On top of her job at the museum, Ben Salah began freelance curating, and in 2016, she started editing Kaleidoscope, a visual culture and contemporary aesthetics magazine based in Milan. Though the pandemic has delayed its opening, she also co-curated "Made in LA," the biennial exhibition at the Hammer Museum, which was itself a two-year project.

After 15 years in Paris, Ben Salah will move to Chicago to take the reins of the Renaissance Society, 5811 S. Ellis Ave.: an unabashedly avant-garde, boutique, contemporary gallery space. Her predecessor, Solveig Øvstebø, returned to Norway to become executive director of the Astrup Fearnley Museum of Modern Art in Oslo.

As far as her own tastes, Ben Salah said her interests are sparked by conversations with particular artists. "Then I get into their practice, and that develops into a long-term relationship around their work," she explained. "One thing I'm particular interested about and that I've been interested in developing in my practice over these past years is the interaction between the very avant-garde and the mainstream, like the point of friction between pop culture and the very experimental."

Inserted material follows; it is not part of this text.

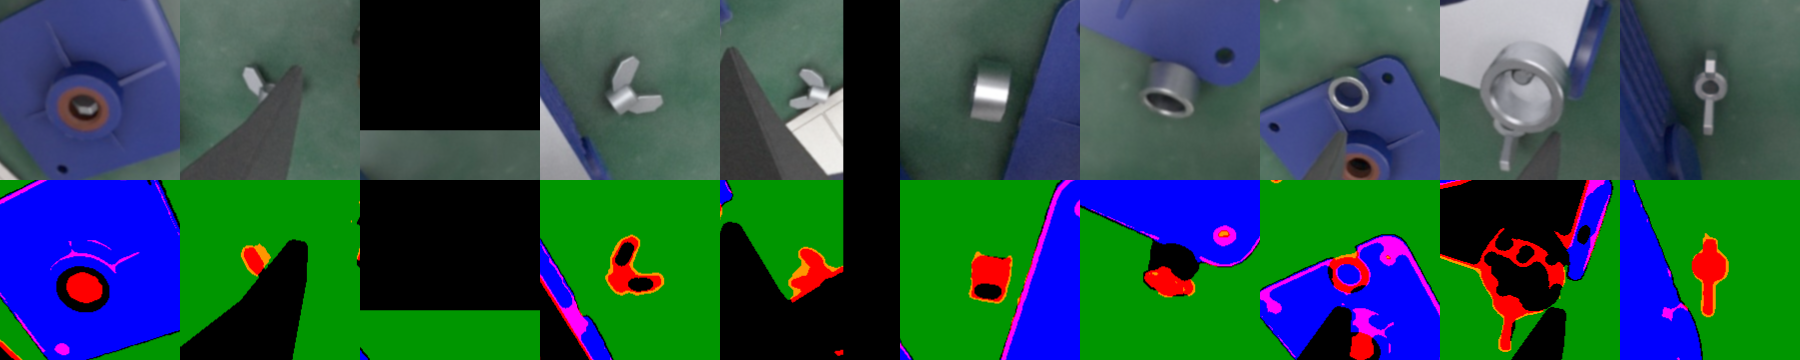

Ben Salah has not spent much time in the Windy City. She said the city's powerhouse institutions like the Art Institute, 111 S. Michigan Ave., and Theaster Gates' Rebuild Foundation, 6916 S. Dorchester Ave. factor into her conception of international contemporary art — in Los Angeles, she has collaborated with the Underground Museum art gallery, which has a relationship with Gates and operates similarly as he does on the South Side – but she conceded that the prospect of moving here to start a new job is daunting.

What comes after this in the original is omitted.